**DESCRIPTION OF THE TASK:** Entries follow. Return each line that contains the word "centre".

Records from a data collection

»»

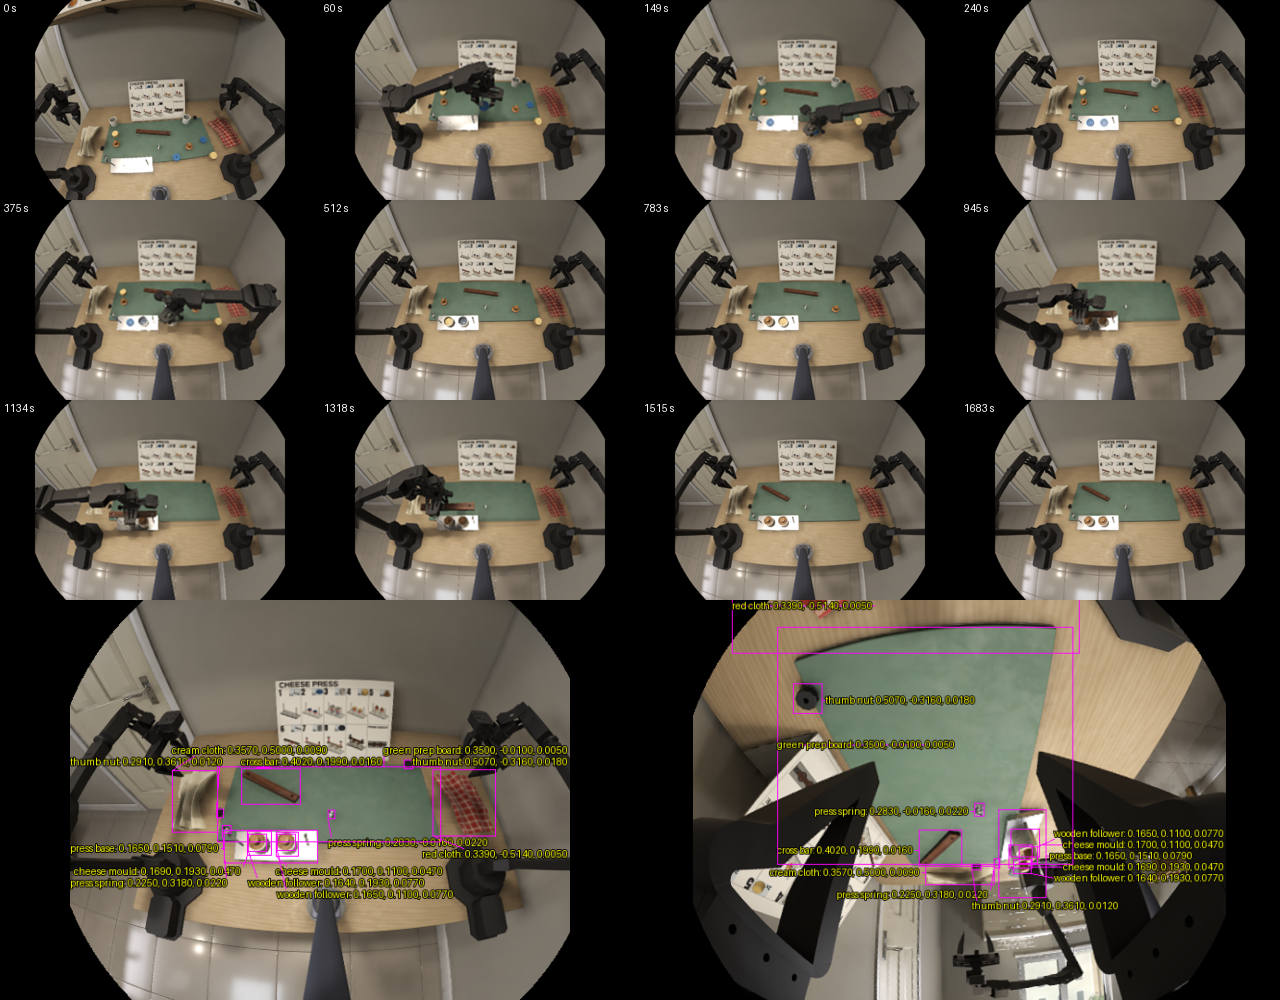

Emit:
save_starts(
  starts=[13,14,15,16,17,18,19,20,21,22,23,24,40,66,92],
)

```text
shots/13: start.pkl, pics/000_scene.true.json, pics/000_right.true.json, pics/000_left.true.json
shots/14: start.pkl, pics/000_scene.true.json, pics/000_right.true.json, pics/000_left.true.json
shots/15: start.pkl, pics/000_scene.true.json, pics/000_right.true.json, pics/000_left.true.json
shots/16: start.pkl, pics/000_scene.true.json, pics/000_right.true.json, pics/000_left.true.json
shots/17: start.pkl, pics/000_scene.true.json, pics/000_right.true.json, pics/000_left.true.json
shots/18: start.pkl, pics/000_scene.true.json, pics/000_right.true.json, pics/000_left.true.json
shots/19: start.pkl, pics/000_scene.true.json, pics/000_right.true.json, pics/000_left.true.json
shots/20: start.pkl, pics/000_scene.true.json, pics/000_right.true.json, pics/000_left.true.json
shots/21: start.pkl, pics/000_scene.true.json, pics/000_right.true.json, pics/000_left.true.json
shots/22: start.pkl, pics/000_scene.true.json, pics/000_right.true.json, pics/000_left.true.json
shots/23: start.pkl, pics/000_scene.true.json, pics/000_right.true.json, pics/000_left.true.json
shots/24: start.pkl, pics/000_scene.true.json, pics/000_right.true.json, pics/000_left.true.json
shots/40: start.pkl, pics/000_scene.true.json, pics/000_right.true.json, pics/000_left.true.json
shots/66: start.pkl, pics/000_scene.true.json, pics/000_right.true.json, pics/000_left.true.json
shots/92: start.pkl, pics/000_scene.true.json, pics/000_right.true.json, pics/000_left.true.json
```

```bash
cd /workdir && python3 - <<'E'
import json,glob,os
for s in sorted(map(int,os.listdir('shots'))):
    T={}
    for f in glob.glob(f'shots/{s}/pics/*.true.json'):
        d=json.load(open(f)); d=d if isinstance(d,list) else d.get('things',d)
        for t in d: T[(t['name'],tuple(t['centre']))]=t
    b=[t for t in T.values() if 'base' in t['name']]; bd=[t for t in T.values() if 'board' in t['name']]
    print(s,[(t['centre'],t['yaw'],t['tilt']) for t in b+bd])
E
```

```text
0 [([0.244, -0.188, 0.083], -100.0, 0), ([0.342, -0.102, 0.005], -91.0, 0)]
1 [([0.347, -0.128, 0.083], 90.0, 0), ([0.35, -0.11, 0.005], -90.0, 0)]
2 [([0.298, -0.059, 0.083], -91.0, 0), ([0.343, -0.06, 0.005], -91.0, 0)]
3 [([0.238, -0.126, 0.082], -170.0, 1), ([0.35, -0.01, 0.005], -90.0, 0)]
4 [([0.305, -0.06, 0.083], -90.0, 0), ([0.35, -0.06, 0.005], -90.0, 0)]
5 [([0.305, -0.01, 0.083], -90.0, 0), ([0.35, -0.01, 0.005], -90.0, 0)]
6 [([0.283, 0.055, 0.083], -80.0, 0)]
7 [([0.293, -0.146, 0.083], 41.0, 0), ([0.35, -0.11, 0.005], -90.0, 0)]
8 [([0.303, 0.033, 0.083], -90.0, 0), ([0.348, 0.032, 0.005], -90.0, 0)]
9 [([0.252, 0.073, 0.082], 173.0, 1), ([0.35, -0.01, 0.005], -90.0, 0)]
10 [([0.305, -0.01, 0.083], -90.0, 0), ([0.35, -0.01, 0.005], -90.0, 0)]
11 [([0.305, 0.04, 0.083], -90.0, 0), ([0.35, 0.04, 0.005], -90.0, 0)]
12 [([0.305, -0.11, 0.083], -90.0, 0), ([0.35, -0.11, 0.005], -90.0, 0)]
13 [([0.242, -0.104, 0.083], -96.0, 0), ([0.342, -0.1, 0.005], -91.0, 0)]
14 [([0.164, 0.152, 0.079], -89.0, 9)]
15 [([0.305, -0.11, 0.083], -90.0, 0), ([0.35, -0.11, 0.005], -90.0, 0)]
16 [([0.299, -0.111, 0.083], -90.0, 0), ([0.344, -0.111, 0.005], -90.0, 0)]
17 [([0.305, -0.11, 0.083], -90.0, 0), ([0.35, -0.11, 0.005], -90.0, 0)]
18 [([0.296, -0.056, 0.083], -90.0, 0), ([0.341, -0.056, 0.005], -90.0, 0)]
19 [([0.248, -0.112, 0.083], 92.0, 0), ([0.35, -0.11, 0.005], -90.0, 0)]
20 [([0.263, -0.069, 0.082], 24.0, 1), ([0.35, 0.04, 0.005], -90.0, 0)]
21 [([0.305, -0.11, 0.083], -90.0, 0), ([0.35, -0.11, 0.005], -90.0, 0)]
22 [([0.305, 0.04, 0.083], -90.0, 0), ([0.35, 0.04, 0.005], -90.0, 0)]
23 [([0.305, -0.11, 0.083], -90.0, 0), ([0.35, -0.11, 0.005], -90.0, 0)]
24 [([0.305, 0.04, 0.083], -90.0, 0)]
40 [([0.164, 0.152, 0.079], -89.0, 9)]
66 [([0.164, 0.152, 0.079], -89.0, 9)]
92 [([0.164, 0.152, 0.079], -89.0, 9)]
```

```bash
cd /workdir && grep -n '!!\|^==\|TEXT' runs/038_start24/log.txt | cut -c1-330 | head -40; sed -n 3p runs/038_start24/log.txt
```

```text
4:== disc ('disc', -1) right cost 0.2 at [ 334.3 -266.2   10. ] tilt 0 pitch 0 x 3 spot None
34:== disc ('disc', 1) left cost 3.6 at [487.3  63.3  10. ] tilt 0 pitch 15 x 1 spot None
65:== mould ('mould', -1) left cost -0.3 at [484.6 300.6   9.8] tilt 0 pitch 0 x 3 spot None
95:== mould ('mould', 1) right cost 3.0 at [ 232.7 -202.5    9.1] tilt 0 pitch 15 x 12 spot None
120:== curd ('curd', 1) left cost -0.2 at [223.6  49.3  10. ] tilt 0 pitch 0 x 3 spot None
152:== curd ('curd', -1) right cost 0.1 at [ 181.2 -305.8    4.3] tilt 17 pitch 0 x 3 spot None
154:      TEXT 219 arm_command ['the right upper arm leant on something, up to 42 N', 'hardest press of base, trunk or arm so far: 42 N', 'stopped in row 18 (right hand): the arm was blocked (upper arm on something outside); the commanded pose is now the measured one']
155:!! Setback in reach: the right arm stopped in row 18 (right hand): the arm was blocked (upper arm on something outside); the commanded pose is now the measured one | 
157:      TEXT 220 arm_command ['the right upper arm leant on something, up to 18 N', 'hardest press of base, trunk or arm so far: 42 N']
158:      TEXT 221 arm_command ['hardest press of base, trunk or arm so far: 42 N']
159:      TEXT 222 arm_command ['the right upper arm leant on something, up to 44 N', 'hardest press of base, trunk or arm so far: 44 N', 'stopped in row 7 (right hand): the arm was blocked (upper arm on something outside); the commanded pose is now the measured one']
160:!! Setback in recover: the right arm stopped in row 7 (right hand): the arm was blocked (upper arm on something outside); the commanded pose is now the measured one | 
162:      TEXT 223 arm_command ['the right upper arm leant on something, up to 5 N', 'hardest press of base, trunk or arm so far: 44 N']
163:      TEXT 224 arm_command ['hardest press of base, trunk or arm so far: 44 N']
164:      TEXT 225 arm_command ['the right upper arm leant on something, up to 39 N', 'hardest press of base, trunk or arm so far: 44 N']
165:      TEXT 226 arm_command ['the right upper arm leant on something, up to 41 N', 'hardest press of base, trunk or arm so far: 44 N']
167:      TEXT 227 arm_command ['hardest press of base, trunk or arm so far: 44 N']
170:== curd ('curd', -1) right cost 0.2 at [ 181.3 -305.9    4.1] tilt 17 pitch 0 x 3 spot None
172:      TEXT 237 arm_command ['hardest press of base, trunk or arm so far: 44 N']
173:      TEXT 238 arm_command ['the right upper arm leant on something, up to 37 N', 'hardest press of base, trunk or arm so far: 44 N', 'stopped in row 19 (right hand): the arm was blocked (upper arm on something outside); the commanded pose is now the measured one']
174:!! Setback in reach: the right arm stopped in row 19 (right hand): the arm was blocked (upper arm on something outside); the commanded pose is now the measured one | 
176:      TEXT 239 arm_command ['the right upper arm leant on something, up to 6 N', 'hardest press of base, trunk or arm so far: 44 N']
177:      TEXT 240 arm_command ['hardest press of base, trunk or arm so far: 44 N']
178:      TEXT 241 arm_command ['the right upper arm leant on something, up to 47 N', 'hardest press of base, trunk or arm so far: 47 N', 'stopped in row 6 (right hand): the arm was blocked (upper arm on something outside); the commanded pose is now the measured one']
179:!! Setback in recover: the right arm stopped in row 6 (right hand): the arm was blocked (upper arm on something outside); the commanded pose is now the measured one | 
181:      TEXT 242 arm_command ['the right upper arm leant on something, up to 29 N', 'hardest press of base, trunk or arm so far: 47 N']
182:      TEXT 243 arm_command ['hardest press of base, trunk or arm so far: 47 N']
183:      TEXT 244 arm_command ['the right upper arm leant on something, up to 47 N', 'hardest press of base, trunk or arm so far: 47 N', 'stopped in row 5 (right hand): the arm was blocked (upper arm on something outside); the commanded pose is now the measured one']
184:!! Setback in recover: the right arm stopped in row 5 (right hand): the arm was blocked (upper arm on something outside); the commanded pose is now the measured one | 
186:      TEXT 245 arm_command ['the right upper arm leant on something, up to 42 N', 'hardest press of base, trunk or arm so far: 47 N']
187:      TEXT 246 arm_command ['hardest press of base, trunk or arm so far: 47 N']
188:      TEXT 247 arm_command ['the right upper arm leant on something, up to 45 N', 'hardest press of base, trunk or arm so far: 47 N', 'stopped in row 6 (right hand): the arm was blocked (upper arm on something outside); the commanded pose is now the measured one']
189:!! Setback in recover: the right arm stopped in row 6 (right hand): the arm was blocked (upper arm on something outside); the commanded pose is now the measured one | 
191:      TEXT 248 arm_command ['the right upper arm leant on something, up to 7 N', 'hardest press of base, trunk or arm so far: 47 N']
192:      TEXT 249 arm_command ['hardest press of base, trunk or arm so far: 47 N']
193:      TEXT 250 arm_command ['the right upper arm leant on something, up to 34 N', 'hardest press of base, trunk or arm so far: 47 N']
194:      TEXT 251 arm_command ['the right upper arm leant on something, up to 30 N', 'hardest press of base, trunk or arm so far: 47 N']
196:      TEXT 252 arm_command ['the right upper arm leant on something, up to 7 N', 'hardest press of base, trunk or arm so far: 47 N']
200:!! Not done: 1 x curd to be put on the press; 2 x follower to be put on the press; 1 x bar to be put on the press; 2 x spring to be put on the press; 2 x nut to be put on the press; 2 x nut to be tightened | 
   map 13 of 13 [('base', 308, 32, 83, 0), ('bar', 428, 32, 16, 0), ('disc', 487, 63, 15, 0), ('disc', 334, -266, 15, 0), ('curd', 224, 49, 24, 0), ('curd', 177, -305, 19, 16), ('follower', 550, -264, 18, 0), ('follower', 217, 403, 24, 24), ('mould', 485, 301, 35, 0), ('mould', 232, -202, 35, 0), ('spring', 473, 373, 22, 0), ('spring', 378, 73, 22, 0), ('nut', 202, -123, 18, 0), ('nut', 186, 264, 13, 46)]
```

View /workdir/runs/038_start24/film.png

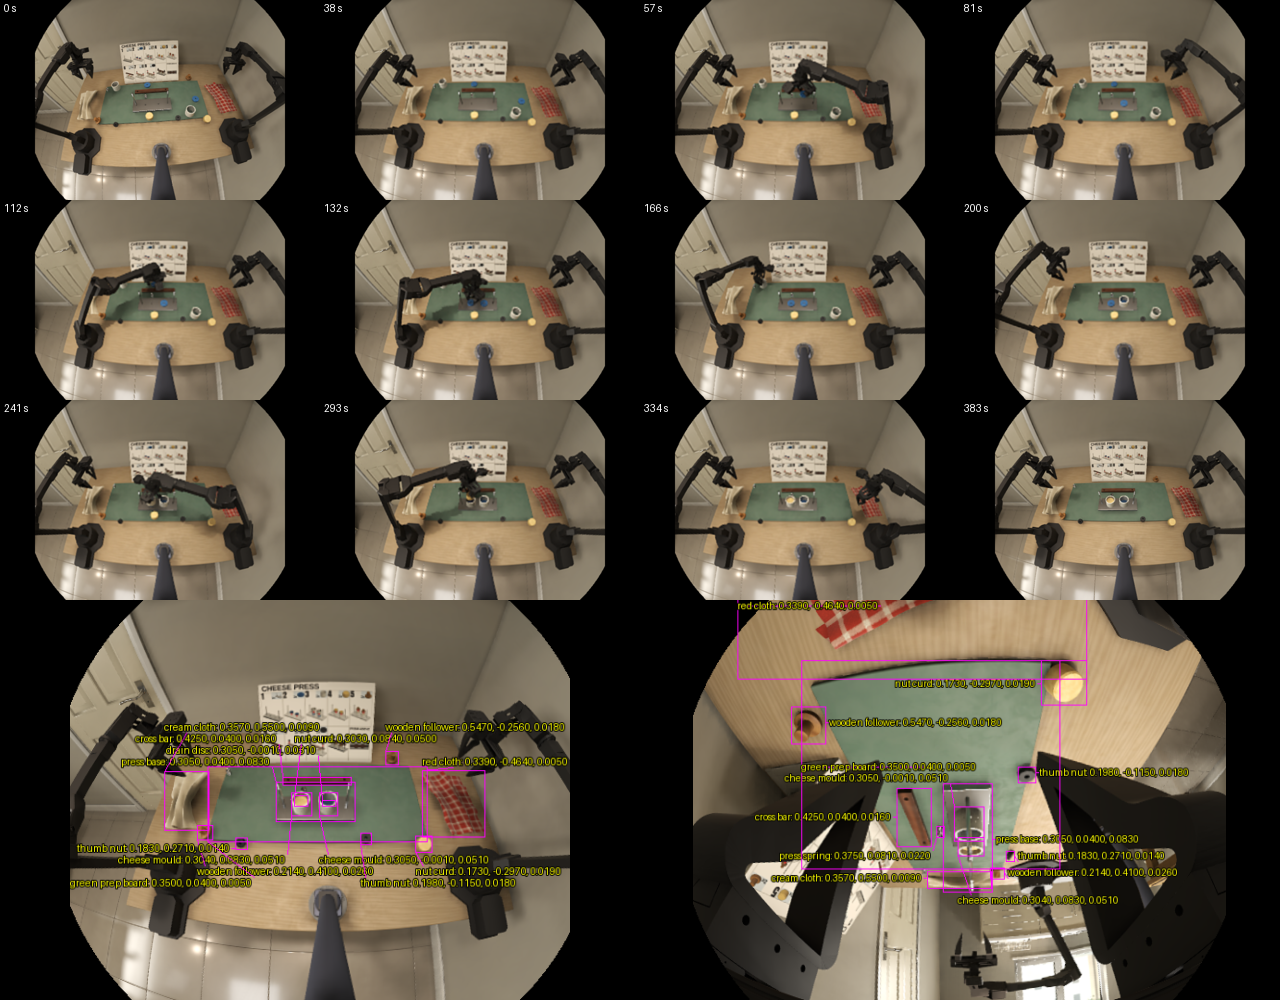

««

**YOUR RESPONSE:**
        for t in d: T[(t['name'],tuple(t['centre']))]=t
    print(s,[(t['centre'],t['yaw'],t['tilt']) for t in b+bd])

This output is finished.